Simon Evans reported in The Weekend Financial Review, 17–18 September 2005, that Brian McGuigan is pushing to overturn decades of tradition in a bold bid to slash costs as the wine industry reels from grape oversupply.

McGuigan, a veteran of the sector with more than 40 years’ experience, has put forward a radical plan that would entail his 300 grapegrowers sharing more of the burden of a volatile market under a new payment model.

He wants to set up a specialist joint-venture company in which growers would take a stake and ultimately be paid on the success or otherwise of the wine produced from their grapes.

But growers are angry and resisting change.

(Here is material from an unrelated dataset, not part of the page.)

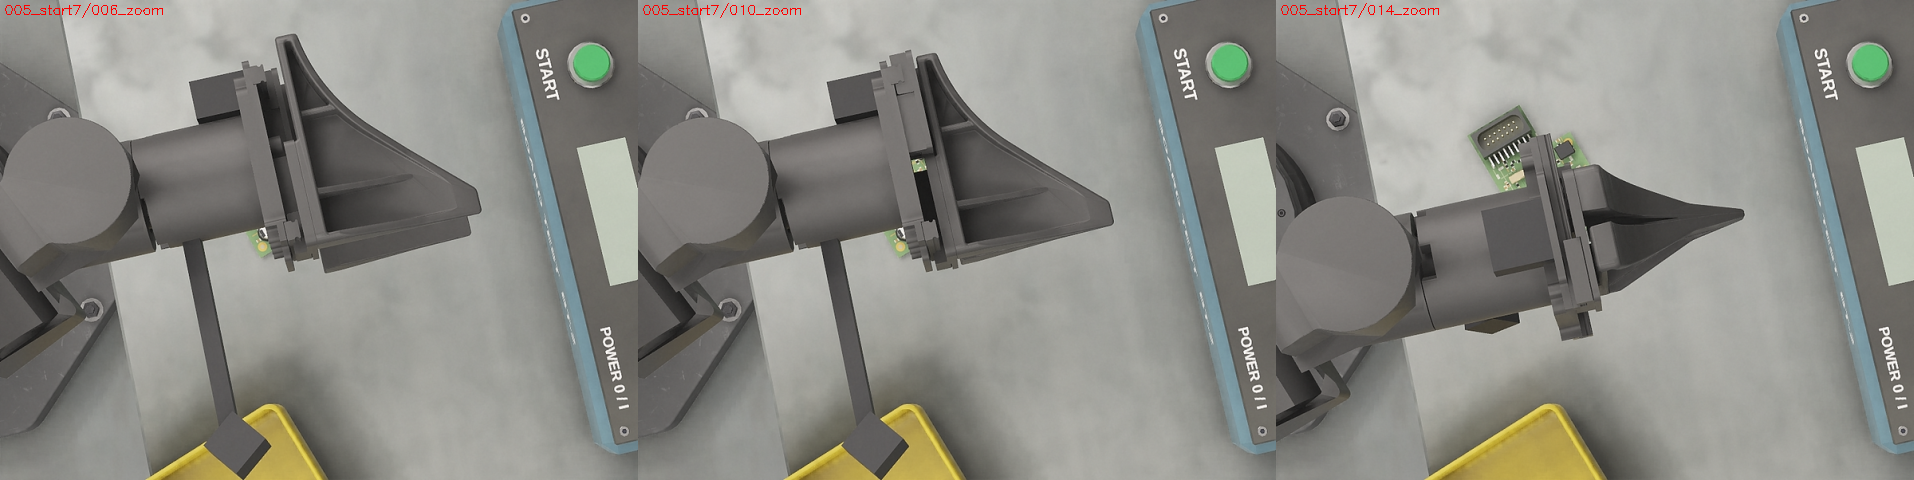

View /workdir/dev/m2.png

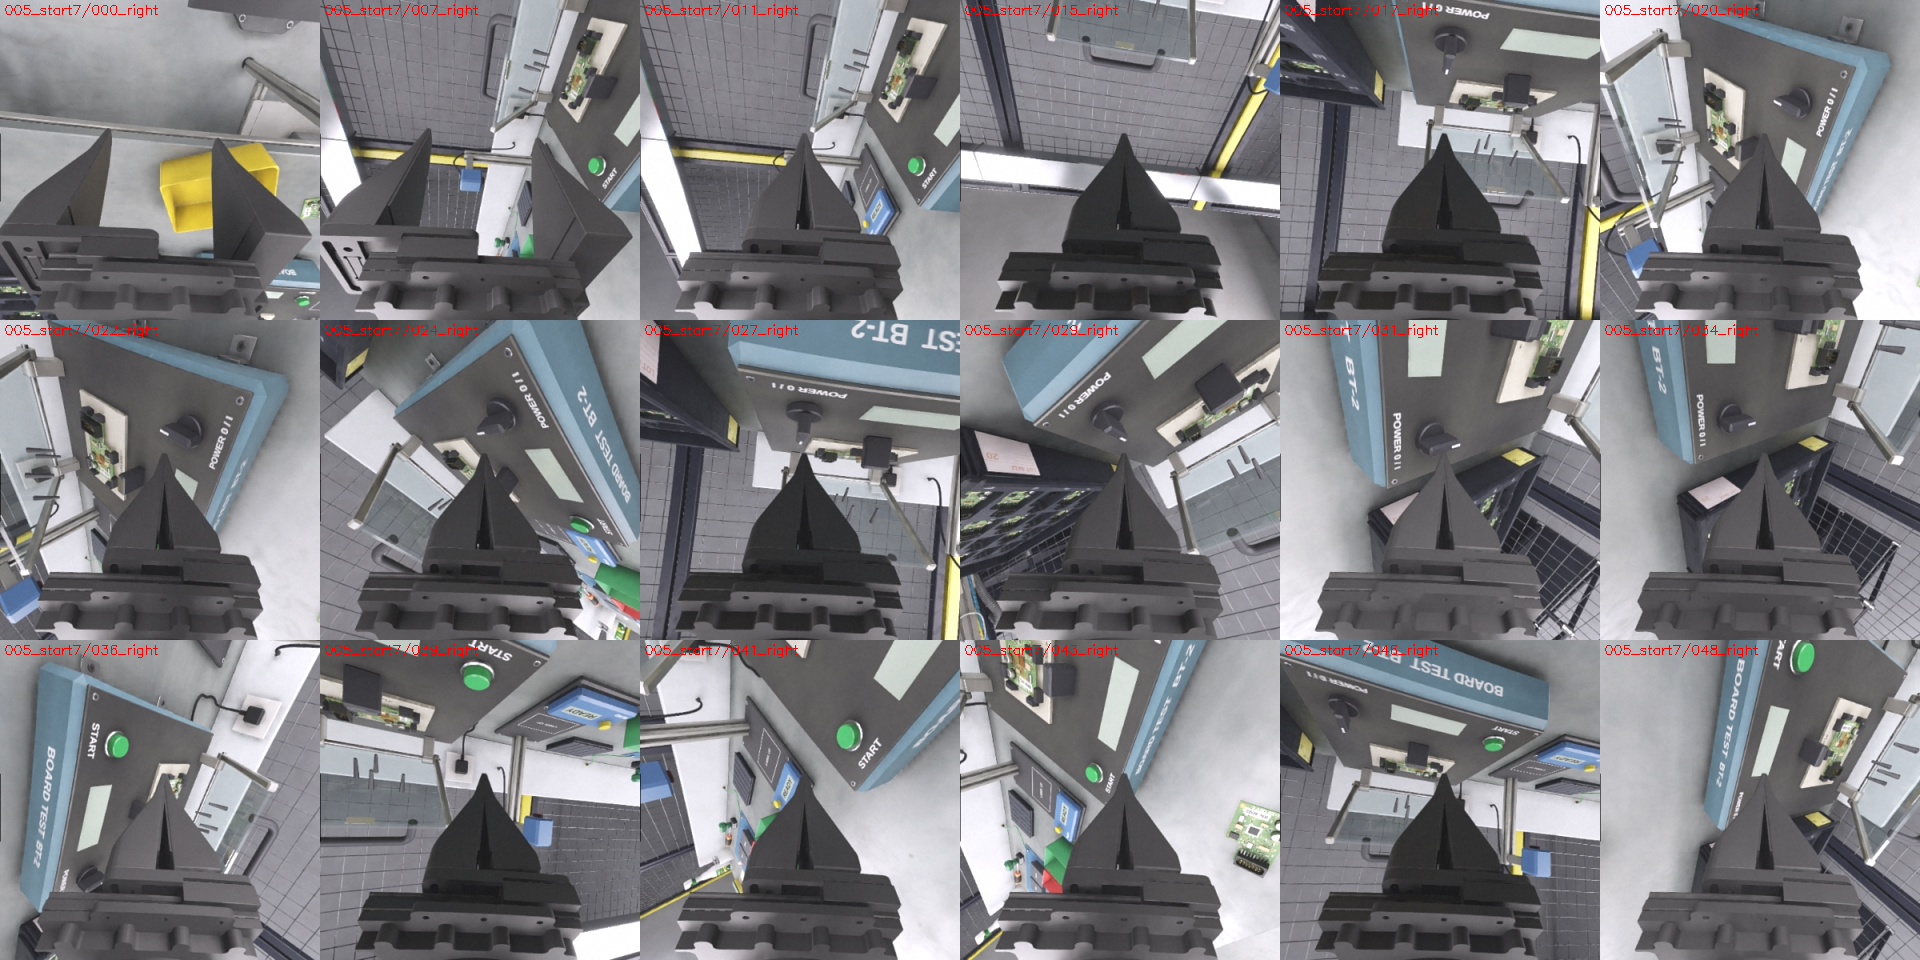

McGuigan believes now is the time to make changes, and that growers will benefit from less volatility in payments caused by the swing between good times and bad.

Mike Stone, chief executive of Murray Valley Winegrowers Inc, is aghast at the McGuigan proposal for growers to share more of the pain.

‘It might well suit Brian but it represents massive risk to growers’ Stone said.

The formation of a joint-venture company that would later distribute the profits from sales of finished wine back to grapegrowers would create enormous uncertainty about cash flow.

Stone says it would make it impossible for growers to plan for capital spending projects such as irrigation upgrades or switching grape varieties.

Chris Byrne, executive officer of the Riverland Winegrape Growers Association, which oversees 1200 growers in north-east South Australia, says growers do not like the message that the old style of fixed contracts is under pressure.

Growers are highly resistant to change and would insist that any move to a profit-sharing model would need to be highly transparent because there is a high degree of mistrust between growers and wine companies across the industry.